Once again, I think people focus on WoW failing because of toxic players, an emphasis on hardcore raiding, and a bad story.
WoW is as toxic as FF just in a different way.
WoW did emphasize on raiding, but they did not only focus on hardcore raiding. Only about 1-2% of players even participated in the games hardest content, there are more FFXIV players that participate in FFXIV's hardest content.
Most WoW players did not know the story or did not care, but it was the icing on the cake that helped lead to it's failure.
The reason WoW failed, started in Cataclysm with a lack of content, expansions that felt incomplete, and a high skill cap. The devs also over simplified most classes after Cataclyms due to complaints that the content was to hard similar to what happened in FFXIV in Stormblood on. Warlords of Dreanor they introduced world completion to be able to fly essentially gating it behind more hours of game play vs simply buying it as in previous expansions. Legion they made a endless grind for artifact power to try and appeal to casual players that want to get on do a couple quests and get off. With each expansion less was added to the game as a whole to add various casual content which never served it's purpose, was implemented poorly, or was simply not fun. Examples of these are the island expeditions and war fronts in BFA and Torghast in Shadow Lands.
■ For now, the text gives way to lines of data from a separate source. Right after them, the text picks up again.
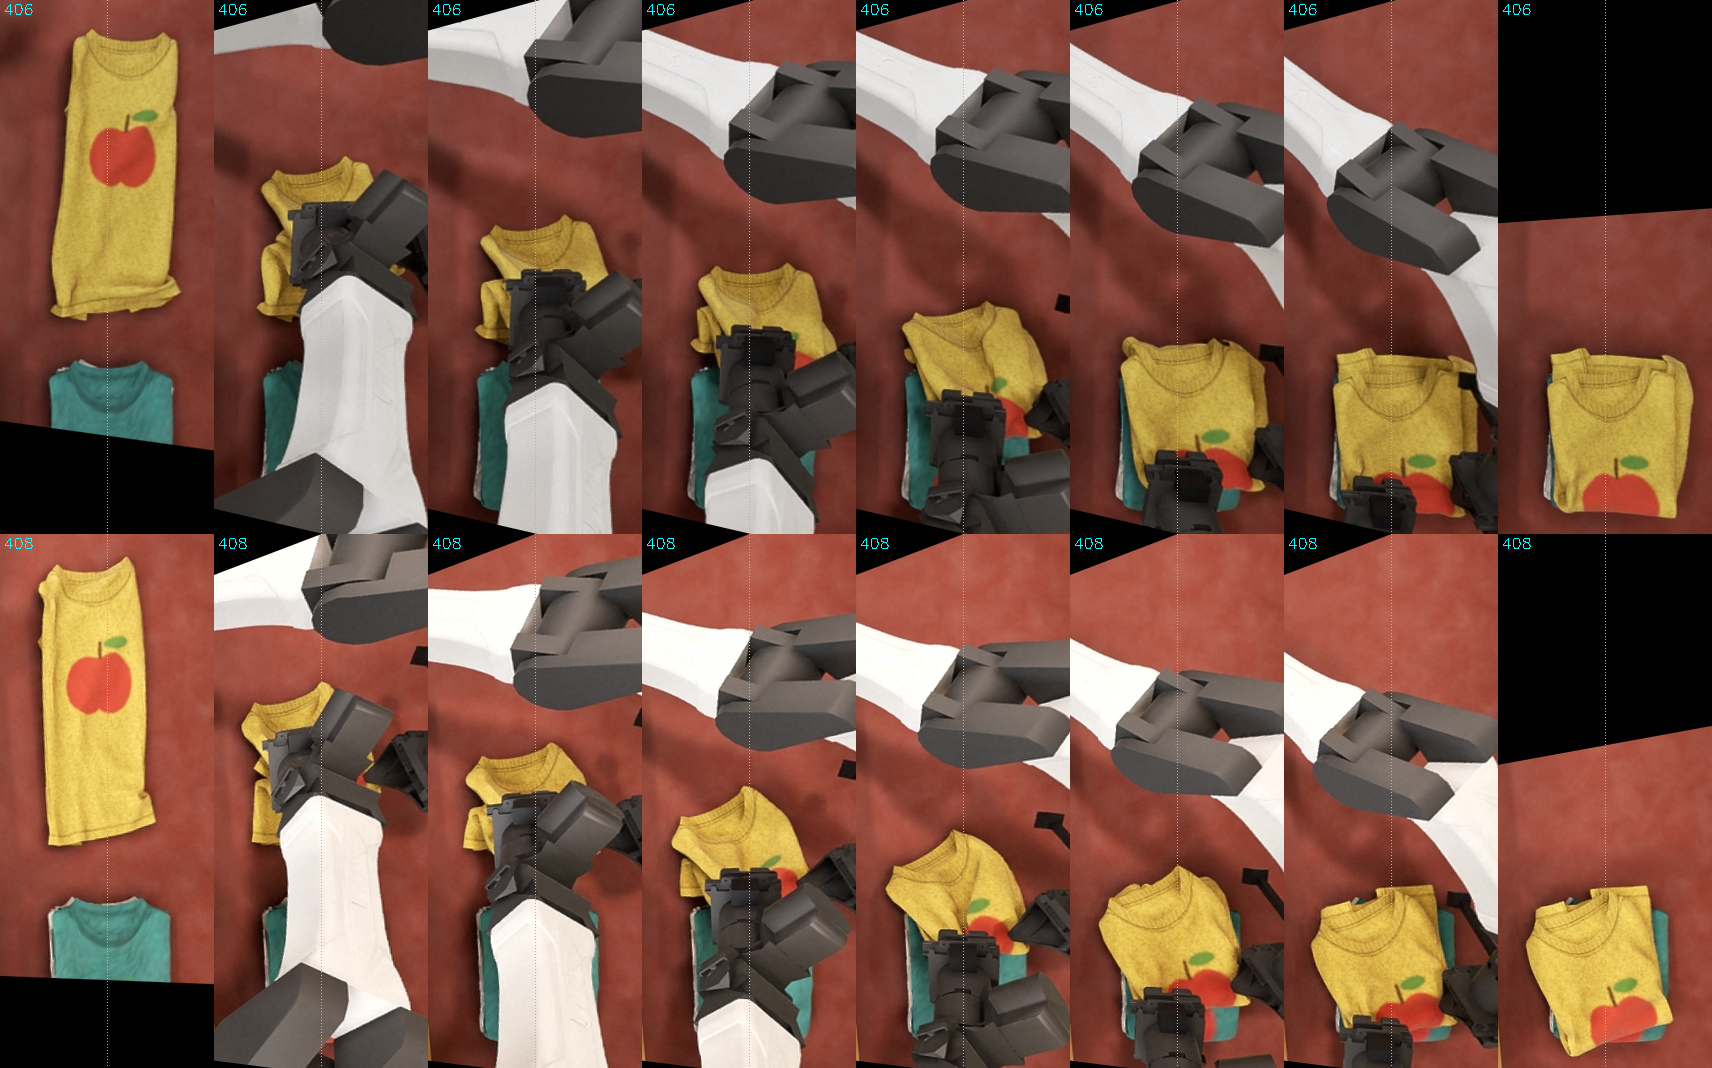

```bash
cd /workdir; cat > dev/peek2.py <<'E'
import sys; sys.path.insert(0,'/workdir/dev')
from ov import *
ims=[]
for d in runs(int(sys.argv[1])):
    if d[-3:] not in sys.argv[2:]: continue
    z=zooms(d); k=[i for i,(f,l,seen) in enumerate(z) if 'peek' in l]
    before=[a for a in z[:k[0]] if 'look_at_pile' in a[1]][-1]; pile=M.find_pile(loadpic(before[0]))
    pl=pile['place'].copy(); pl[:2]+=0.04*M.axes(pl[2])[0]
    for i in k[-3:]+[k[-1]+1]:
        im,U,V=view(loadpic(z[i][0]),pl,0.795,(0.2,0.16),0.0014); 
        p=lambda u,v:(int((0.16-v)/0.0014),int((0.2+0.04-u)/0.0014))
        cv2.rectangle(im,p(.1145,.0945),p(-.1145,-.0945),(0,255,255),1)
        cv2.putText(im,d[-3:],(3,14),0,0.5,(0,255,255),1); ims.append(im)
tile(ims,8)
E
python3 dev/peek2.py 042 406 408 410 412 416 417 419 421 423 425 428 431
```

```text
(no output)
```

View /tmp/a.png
These are the things that have caused WoW to fail, because with each expansion the game got much worse and the changes were not redacted and more content was not added only content was lost.
A large majority of WoW players will say that Vanilla through Wraith of the Lich King was WoW's prime. The reasons for this was Vanilla WoW was essentially the first MMO of it's kind with a much more simplified gameplay and less punishing mechanics when compared to older MMO's like Everquest and FFXI. Burning Crusade expanded the classes, began really balancing the various specs allowing many more specs to be viable, and expanding the crafting system to the best state in WoWs existence. Wraith of the Lich King introduced a slew of catch up mechanics, made most specs viable, and began to start introducing a plot to the WoW expansions which was not seen to this level in the previous expansions.
That being said, FFXIV is going through a similar process which will lead to its failure. FFXIV has always worked fairly well with all classes being viable for raids, even in ARR. Some were typically sought after more like bards, and ninja's due to there TP regen and party DPS buffs. HW was where all classes were very well viable, and in different fights certain classes provided more utility than others. For example a monk or dark knight providing an int down debuff which would help players survive magic damage based bosses. After HW, the classes got over simplified due to the raid scene getting close to dying due to Alexanders difficulty. Stormblood broke the plot into multiple ares which felt incomplete, and also began removing content in place of other content. Shadowbringers FFXIV stepped up with the plot, but the classes became even more simplified and the content even less. Now we are at Endwalker, were some classes press only a couple buttons for there rotation, we are told we are getting even less content in place of other new content, and the game is trying to appeal to another demographic of single player RPG game fans. If you really pay attention this is a similar cycle WoW has gone through, class simplification, content being cut for "other content", and trying to appeal the game to a wider audience by adding unnecessary systems to appeal to this audience while other aspects of the game began to falter. I will be eager to see what is done in 7.0 but I have low expectations, and assume it will likely be my last expansion if things do not change.